И не надо думать, что я бревно. Я далеко не бревно. Во мне все, между прочим, бурлит. И хорошее, и плохое. И жизнь бурлит, и смерть тоже. Просто я придумал себе: про главное не думать, тем более не представлять. Потому что невозможно ж так! Человеку хочется спастись от всего на свете, а тут постоянное такое…
Да.
А все ж таки я в тот день работал. Если б не работал, не знаю, как бы до вечера и дотелепался.
После смены ноги меня на Полевую не несли. И к Зое не несли. Если честно, я про Зою за все время не вспомнил. Хоть у нее дите в сравнении с Розкой еще было живое, наружу, наперекор мне, не просилось, а просилось долежать себе спокойно на правильном месте.
Ноги сами понесли меня на Розкину квартиру. Конечно, ничего там моего не было, кроме дедовой бороды у писателя Толстого. Но кто ж мне запретит явиться – не по-товарищески, так по-людски?
Когда мы с Дорой везли Розку в больницу, дверь закрыли на ключ. Дора ключ засунула себе в саквояж. Так он там и остался. Получалось, что я шел к закрытым дверям. Я это понимал, но надеялся.
И правильно делал.
Дверь была открыта.
В квартире не слышалось ничего – ни всхлипа, ни голоса. И духов Розкиных не слышалось. А слышалась самогонка напополам с табаком.
Я потрогал безотлучный револьвер у себя на животе и смело продвинулся в главную комнату, с большим круглым столом под скатертью.
Картина передо мной развернулась следующая.
На стуле сидел товарищ Погребной в человеческой, а не форменной одежде и пускал наполовину открытым ртом дым с папиросы, а сама папироса, видать, крепко приклеилась к губе. Хлопцы часто подобным образом так дурака валяют. Только лицо Погребного выражало собой не баловство. Причем веки набрякли и пропускали глаза наружу через малюсенькие щелки.
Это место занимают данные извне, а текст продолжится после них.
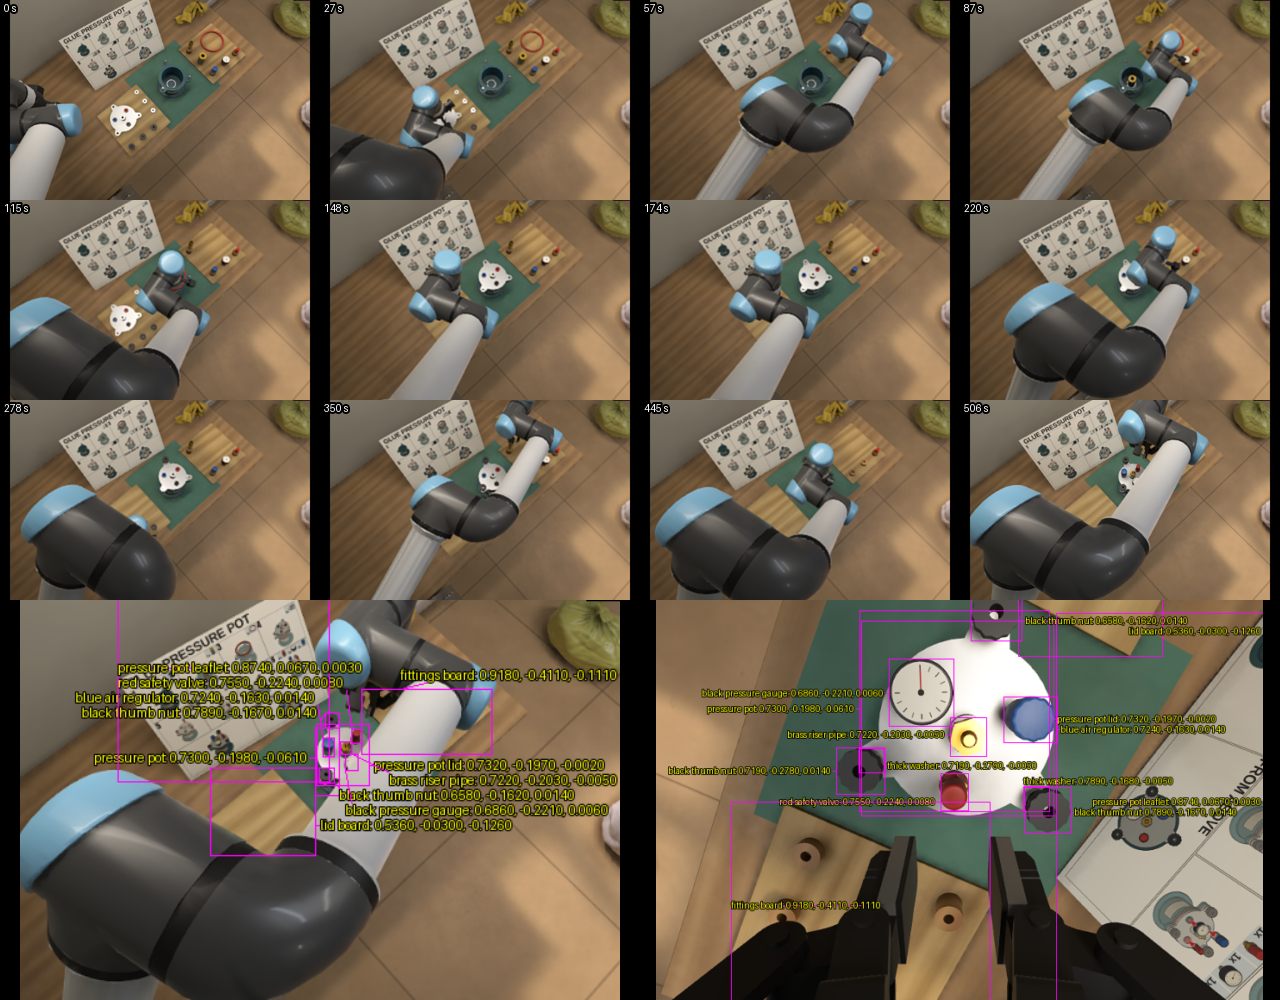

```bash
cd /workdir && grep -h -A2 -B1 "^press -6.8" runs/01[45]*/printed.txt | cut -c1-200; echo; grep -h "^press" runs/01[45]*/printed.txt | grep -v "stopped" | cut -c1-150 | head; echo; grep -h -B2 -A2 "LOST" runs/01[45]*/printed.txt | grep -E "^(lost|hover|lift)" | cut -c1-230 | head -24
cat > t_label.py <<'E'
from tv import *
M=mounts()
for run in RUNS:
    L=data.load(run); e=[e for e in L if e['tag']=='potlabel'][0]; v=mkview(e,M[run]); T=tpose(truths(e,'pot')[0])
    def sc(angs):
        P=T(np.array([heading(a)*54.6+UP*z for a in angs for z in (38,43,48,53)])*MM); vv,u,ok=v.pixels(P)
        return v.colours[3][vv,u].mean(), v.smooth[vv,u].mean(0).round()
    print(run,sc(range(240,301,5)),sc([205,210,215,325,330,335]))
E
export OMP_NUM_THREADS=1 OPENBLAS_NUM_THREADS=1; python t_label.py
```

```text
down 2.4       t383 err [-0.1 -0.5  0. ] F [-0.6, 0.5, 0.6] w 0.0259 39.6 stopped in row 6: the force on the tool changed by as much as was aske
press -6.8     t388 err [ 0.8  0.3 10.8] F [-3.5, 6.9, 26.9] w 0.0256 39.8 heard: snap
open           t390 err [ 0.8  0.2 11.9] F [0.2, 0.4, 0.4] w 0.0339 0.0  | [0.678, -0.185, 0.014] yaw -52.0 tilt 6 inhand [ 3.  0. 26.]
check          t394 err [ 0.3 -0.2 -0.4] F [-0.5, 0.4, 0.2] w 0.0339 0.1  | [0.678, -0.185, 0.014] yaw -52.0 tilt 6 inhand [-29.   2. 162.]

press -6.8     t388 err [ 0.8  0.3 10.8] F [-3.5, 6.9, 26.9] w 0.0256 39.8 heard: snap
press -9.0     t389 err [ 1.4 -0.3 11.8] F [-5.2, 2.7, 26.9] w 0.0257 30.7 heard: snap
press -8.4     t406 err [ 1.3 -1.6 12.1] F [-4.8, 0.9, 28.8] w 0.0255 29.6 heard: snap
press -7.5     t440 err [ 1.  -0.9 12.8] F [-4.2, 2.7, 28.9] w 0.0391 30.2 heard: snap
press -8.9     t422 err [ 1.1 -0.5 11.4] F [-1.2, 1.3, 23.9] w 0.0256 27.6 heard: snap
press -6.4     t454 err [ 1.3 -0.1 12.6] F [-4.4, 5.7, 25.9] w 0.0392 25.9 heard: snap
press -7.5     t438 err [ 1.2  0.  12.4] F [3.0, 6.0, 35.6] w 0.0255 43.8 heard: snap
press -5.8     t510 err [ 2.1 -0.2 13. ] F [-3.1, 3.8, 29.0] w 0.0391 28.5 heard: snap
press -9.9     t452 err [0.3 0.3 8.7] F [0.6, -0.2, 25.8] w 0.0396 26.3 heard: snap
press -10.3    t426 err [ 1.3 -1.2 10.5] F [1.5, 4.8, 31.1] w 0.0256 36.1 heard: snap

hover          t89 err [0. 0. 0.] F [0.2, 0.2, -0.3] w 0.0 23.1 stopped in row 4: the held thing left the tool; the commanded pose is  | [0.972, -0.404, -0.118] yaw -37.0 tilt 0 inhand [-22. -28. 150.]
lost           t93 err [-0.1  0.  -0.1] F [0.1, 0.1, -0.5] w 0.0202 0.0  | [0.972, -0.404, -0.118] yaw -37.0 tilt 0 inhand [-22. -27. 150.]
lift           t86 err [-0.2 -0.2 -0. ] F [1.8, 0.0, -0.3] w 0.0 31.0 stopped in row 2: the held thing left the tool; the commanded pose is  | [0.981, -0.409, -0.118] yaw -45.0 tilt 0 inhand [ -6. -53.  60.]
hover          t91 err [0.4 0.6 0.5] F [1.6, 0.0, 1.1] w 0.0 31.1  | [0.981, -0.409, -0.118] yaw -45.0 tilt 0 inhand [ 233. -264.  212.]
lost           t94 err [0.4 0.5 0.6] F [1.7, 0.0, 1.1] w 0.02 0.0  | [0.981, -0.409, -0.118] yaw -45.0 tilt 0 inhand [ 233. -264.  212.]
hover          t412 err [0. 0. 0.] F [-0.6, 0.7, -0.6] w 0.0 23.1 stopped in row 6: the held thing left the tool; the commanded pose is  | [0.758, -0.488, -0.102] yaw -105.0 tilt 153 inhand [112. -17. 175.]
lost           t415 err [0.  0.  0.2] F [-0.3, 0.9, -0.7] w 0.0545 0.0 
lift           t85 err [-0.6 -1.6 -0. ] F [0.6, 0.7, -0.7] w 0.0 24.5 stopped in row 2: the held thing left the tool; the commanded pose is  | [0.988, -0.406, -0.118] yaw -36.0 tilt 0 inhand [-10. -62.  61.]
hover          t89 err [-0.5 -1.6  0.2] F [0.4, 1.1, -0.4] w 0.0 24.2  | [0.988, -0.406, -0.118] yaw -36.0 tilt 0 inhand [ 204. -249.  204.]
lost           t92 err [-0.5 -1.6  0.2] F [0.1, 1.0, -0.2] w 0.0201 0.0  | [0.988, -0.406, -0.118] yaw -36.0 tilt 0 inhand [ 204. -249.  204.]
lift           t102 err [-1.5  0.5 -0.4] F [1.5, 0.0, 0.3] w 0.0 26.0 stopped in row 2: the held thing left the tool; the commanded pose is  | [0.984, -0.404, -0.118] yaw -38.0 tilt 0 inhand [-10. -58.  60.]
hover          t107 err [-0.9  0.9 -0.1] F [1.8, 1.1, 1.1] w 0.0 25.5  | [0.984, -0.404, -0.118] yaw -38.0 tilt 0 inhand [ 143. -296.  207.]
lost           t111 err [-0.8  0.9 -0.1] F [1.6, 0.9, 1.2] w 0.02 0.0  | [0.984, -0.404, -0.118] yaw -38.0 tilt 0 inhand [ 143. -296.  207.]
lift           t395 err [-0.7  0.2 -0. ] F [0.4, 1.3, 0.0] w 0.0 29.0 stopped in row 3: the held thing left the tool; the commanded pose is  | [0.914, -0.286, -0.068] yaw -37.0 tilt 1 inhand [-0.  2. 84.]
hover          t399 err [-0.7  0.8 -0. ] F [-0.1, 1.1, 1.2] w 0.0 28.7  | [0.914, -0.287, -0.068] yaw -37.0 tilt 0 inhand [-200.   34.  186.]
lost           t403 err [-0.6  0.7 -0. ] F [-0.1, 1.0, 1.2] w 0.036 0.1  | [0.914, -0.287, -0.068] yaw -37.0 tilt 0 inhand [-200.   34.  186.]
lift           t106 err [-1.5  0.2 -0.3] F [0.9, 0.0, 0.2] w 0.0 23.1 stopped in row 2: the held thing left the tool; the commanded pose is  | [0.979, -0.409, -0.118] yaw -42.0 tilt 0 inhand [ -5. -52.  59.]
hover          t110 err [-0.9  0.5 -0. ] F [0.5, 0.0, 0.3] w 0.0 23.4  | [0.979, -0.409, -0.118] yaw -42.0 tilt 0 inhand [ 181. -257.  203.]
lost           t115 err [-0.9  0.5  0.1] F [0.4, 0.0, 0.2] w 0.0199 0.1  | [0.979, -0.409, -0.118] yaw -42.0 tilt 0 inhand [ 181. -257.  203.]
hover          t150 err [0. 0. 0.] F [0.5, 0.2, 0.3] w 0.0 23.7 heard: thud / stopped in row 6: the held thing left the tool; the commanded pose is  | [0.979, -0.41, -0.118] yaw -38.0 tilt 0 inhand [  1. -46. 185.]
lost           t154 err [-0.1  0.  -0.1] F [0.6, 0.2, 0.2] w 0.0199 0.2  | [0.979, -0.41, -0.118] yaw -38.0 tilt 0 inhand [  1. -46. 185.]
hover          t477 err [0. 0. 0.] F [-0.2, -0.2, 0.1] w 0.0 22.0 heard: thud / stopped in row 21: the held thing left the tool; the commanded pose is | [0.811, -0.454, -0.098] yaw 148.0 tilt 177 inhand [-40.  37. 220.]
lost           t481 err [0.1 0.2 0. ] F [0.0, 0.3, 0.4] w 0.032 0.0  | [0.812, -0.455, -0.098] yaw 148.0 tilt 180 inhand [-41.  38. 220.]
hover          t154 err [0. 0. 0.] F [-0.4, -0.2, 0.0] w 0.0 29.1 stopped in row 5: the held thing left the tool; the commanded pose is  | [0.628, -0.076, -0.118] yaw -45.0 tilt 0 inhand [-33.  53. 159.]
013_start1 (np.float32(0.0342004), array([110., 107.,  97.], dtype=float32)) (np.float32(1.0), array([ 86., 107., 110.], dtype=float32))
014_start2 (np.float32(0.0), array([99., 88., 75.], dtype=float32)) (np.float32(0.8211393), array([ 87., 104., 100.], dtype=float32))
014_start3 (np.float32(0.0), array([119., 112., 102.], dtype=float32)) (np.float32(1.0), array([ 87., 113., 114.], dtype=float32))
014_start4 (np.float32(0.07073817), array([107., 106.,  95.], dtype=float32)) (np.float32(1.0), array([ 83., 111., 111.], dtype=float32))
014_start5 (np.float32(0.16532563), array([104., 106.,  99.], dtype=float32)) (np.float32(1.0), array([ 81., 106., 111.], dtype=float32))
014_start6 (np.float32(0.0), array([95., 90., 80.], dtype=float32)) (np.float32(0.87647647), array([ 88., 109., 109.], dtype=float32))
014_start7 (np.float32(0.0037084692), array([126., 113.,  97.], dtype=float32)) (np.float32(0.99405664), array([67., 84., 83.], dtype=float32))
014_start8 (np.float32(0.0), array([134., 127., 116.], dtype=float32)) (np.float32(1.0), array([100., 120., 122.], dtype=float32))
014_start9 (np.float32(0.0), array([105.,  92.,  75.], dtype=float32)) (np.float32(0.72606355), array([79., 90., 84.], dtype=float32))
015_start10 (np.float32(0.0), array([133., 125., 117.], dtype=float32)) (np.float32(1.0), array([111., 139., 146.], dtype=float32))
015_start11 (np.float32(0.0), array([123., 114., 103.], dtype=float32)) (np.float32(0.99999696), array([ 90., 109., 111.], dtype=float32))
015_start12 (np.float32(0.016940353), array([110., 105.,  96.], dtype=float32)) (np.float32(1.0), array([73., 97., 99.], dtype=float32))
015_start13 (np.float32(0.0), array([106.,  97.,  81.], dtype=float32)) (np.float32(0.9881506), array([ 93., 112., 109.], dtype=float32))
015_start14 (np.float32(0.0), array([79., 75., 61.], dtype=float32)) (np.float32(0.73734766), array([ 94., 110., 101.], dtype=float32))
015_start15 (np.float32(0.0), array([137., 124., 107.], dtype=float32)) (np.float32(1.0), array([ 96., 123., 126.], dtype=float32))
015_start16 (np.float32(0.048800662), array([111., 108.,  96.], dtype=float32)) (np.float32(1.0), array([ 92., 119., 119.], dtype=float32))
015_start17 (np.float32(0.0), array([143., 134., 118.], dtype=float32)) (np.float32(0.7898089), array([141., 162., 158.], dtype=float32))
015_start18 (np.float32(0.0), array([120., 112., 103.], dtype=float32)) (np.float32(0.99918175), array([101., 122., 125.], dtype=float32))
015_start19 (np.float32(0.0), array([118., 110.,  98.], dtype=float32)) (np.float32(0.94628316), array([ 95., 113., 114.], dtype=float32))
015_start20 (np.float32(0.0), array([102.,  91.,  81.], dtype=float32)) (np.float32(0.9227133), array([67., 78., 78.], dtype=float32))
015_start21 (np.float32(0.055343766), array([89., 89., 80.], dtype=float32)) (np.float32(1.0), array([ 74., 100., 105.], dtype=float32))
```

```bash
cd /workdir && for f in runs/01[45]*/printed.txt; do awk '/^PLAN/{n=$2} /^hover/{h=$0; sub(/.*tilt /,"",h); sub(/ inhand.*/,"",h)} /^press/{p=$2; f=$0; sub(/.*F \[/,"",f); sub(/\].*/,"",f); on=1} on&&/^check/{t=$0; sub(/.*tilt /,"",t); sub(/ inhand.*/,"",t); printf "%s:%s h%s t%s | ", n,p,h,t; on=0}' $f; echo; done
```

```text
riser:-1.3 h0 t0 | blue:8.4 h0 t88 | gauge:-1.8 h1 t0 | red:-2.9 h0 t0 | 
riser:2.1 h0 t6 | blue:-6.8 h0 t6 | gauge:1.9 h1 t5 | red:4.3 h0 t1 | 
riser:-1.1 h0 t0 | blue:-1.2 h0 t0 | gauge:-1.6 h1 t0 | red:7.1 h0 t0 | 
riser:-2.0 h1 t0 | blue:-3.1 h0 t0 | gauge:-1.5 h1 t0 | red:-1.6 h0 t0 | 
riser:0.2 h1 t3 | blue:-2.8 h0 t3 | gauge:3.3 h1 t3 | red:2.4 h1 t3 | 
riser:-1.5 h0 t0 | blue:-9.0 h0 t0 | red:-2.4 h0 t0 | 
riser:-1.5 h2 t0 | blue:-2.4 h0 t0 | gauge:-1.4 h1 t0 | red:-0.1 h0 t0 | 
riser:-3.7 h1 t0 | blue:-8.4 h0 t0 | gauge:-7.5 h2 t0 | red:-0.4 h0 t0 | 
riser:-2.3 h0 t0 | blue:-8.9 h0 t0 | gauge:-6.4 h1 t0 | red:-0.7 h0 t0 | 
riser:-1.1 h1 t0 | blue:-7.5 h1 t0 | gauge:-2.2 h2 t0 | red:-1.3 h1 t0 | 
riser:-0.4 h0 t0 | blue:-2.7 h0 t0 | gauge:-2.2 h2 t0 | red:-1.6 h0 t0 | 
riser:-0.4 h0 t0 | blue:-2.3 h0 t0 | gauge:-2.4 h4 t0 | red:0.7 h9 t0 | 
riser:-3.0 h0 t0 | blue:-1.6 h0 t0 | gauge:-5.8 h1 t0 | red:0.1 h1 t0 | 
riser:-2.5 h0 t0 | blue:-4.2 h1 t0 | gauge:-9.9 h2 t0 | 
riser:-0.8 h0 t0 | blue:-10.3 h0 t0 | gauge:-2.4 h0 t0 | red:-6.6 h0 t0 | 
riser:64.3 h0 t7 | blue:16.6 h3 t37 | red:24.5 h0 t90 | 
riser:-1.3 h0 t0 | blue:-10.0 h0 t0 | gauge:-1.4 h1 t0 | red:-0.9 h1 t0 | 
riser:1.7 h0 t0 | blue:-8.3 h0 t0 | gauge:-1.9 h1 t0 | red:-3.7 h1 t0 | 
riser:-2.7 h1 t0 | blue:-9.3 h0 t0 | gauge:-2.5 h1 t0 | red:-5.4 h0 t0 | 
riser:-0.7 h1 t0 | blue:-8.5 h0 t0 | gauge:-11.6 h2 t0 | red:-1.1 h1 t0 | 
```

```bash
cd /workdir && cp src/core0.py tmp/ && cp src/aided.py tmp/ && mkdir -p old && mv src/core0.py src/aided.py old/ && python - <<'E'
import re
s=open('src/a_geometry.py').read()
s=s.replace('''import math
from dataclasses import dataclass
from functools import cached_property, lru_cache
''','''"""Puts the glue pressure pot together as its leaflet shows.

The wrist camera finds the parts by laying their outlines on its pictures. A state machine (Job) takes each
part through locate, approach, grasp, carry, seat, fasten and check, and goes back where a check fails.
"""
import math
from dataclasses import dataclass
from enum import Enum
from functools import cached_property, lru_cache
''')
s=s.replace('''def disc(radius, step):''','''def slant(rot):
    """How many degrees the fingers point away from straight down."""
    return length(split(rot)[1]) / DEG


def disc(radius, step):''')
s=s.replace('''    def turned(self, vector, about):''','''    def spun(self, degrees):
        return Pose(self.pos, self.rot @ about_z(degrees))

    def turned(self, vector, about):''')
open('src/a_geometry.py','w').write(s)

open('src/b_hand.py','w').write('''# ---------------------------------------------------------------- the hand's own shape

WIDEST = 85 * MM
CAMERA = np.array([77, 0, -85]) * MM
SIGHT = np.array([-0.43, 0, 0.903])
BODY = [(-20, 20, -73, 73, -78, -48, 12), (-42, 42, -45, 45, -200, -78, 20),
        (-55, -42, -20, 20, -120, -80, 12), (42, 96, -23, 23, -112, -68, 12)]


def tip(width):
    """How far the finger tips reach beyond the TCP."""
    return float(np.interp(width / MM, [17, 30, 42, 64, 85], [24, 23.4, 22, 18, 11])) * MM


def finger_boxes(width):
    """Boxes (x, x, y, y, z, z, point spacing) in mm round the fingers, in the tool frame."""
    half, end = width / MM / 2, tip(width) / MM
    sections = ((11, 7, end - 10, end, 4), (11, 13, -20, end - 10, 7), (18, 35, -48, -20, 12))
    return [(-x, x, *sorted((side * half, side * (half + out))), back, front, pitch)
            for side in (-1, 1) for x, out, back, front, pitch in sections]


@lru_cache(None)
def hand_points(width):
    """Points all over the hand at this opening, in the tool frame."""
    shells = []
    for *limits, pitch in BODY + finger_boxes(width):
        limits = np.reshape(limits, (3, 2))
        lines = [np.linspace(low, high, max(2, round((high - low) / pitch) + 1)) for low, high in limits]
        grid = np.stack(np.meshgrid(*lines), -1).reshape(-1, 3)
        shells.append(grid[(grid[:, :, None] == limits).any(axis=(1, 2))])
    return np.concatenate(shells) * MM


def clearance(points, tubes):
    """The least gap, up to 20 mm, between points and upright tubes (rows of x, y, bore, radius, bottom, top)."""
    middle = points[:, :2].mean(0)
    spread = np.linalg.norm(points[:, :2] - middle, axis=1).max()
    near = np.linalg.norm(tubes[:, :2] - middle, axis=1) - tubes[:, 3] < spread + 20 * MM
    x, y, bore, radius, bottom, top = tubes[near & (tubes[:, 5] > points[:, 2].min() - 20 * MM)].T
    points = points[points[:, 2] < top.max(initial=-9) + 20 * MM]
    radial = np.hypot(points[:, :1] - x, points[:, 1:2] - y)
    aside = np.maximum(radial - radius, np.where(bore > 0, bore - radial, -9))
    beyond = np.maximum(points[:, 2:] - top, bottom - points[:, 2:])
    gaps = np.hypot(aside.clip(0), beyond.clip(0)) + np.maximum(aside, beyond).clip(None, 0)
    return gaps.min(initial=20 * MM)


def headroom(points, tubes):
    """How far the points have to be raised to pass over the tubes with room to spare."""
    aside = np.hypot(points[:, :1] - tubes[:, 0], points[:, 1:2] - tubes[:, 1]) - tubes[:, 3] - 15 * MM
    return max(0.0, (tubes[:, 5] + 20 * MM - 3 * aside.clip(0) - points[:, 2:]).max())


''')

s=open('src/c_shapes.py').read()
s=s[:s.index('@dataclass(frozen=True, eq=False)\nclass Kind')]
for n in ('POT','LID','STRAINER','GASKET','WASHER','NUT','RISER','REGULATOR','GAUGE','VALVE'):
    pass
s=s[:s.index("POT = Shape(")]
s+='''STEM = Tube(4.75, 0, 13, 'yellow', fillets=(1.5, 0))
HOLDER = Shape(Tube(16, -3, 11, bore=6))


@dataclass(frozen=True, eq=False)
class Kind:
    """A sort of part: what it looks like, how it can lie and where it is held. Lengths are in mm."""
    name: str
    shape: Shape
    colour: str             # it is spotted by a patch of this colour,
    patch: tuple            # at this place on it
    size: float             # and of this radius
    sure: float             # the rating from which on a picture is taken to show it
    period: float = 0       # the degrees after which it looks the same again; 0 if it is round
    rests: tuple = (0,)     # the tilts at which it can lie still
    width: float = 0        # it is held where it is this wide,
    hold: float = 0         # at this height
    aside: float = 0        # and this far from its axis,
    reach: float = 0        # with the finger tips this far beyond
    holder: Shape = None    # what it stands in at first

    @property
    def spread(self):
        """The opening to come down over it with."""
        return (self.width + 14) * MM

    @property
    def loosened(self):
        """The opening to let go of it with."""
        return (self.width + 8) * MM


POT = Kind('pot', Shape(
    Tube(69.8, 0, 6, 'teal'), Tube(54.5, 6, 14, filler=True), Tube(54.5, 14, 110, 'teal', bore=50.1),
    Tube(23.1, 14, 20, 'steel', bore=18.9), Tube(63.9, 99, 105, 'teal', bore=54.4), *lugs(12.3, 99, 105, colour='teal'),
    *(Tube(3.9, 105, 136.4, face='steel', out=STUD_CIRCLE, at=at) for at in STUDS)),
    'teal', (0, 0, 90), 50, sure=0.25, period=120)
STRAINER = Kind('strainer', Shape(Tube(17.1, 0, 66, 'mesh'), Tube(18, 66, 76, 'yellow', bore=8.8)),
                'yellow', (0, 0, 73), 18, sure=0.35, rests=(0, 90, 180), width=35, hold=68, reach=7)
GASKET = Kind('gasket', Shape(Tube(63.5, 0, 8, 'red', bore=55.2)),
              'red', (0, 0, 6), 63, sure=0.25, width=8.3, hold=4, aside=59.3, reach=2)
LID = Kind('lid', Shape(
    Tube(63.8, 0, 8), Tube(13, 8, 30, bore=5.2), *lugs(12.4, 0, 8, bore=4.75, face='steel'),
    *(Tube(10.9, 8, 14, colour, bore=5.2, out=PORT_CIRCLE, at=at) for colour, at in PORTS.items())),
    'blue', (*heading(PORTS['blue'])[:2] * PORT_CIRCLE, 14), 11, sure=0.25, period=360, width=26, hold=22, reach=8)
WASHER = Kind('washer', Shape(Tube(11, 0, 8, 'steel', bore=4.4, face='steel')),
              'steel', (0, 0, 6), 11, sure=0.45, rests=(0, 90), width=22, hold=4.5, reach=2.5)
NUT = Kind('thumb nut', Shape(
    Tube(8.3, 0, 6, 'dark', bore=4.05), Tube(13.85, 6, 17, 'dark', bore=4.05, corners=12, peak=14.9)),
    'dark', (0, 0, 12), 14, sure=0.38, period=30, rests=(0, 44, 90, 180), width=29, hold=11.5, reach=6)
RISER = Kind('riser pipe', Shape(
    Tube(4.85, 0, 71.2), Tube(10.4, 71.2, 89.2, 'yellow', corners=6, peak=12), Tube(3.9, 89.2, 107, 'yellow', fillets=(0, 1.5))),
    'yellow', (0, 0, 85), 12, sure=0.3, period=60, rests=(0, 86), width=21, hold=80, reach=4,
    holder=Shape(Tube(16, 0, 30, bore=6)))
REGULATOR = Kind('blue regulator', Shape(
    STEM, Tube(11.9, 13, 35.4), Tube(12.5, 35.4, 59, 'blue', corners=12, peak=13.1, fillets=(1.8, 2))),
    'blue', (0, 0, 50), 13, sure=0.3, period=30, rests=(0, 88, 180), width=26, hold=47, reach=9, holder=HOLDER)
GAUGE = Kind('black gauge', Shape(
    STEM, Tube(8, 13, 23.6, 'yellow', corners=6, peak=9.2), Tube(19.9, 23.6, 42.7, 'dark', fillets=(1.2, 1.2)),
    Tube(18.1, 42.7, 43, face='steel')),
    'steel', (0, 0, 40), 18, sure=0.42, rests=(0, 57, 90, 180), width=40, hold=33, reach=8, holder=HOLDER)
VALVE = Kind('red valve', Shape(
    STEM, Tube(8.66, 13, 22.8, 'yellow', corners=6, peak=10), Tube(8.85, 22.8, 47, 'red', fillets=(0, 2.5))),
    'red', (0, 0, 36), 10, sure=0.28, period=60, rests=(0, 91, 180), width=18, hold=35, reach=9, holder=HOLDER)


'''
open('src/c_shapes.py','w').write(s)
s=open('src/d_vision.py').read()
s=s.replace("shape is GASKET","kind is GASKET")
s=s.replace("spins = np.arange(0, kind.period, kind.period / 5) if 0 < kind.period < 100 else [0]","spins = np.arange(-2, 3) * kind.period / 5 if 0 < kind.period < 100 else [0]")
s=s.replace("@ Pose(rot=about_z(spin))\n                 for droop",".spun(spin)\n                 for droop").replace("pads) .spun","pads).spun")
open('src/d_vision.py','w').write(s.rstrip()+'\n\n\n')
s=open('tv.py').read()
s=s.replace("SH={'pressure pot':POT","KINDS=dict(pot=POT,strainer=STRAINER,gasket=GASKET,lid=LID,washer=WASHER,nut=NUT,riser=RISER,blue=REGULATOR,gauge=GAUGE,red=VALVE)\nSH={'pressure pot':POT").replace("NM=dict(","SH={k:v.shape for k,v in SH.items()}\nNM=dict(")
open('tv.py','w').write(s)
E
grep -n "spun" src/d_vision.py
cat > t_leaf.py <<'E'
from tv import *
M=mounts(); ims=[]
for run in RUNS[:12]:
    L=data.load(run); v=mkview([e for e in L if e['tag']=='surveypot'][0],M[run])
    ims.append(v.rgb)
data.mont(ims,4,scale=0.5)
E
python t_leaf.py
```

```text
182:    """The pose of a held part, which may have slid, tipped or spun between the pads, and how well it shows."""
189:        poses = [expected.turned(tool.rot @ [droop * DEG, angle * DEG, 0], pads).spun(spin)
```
И через эти щелки было понятно, что в глазах у Погребного ничего хорошего не имелось. И шел от Погребного такой воздух, что хоть переставай дышать.
На столе в красивой тарелке с вырезными краями лежала горка вонючих бычков – что вонючих, это и с самого порога было понятно. А рядом просто на скатерти тоже ж горкой навалился клад. Ну, пускай и не весь, как я про него думал с детских остёрских лет, но все ж таки. А на самом верху этого клада – кольцо.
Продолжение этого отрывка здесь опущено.